Mortgage arrears up 34% year on year
The number increases to 15,000 in June, Centrix affirms.
According to a recent report from Centrix, the amount of individuals who are falling behind on their loan payments has surpassed the levels seen in 2019.
As outlined in the recent Centrix June Credit Indicator report, there has been a 4% increase in consumer delinquencies compared to the same time last year. This means that 426,000 New Zealanders are currently experiencing difficulties in making their loan payments, which represents a rise of 15,000 individuals in just one month.
According to Centrix, a considerable portion of individuals with active credit accounts have fallen behind on their payments. Specifically, around 11.7% of the credit population is facing this issue. Moreover, there are alarming rates of arrears in two types of credit accounts. Unsecured personal loans are experiencing a double-digit arrears rate of 10%, while buy now pay later accounts have a slightly higher rate of 10.4%.
The number of people falling behind on their mortgage payments has risen by 1.32%. Approximately 19,500 households are currently facing mortgage delinquency, which is a 34% increase compared to the previous year. These figures signify the highest level of delinquencies observed since the onset of the COVID-19 pandemic in March 2020, as stated by the credit agency.
The data for June shows a reversal from the May statistics presented by Centrix. In May, the number of mortgages in arrears decreased to 19,000.
Keith McLaughlin, the managing director of Centrix (shown in the picture above), informed NZ Adviser that delinquencies often increased during the holiday season and began to decline in the midst of the year.
"The situation has changed direction – there's been an increase – and that's worrying," McLaughlin expressed.
McLaughlin expressed that borrowers were still worried about the consequences of increasing interest rates and the unpredictability surrounding living expenses.

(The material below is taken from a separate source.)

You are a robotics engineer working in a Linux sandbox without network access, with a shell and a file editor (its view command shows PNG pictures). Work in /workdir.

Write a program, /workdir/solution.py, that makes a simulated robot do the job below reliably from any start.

According to the opinions circulating in the market, indicating that interest rates are getting closer to reaching the highest point, McLaughlin expressed his anticipation that borrowers would feel more assured about the stabilization of interest rates by the conclusion of the third quarter.
"The issue of the cost of living still persists… I don't foresee any decrease in the [unpaid debts] until late September or early October," he expressed.
According to McLaughlin, he anticipates that borrowers will become more mindful in the near future about the eventual cost of living, enabling them to make appropriate plans.
"Spending on non-essential items might begin to rise, hence boosting consumer faith... I reckon the issue lies in the lack of certainty," he stated.
According to McLaughlin, households can be broadly categorized into two groups: those who recently purchased property and took on a substantial amount of debt, and those who have owned property for a longer period of time and have either fully paid off or significantly reduced their mortgage. The former group will continue to experience financial strain, while the latter group is not affected to the same degree.
27% Drop In New Mortgage Lending
The June statistics from Centrix revealed a decrease of 27% in fresh mortgage loans compared to the previous year, indicating a decline in the real estate market.
Centrix reported that the demand for mortgage activity was low, as there was a 3.4% decrease in application enquiries compared to the previous year.
Centrix reported a substantial increase of 10% in non-mortgage lending compared to the previous year. This growth was primarily fueled by the impressive expansion in vehicle loan financing.
Apart from consumer loans and home mortgages, there was a noticeable increase in the number of credit defaults in the corporate industry, with a significant rise of 35% in the total number of company liquidations compared to the previous year.
Centrix reported an noticeable increase in credit defaults spanning multiple industries, such as the real estate/rental sector, hospitality, retail commerce, and construction.
According to the latest statistics released in June, the percentage of unpaid vehicle loans has increased to 5.7%, marking a significant 31% surge compared to the previous year. In contrast, the amount of overdue credit card payments has decreased to 4.5%, albeit slightly above the corresponding figures from last year.
In addition to mortgages and personal loans, there was an increase in demand for nearly all credit products, as reported by Centrix. The credit agency pointed out that the demand for financing new vehicles remained strong, with inquiries showing a 17% growth compared to the previous year.
As a mortgage consultant, do you notice an uptick in financial strain related to mortgages among your clients? Feel free to express your opinions in the comment section located beneath.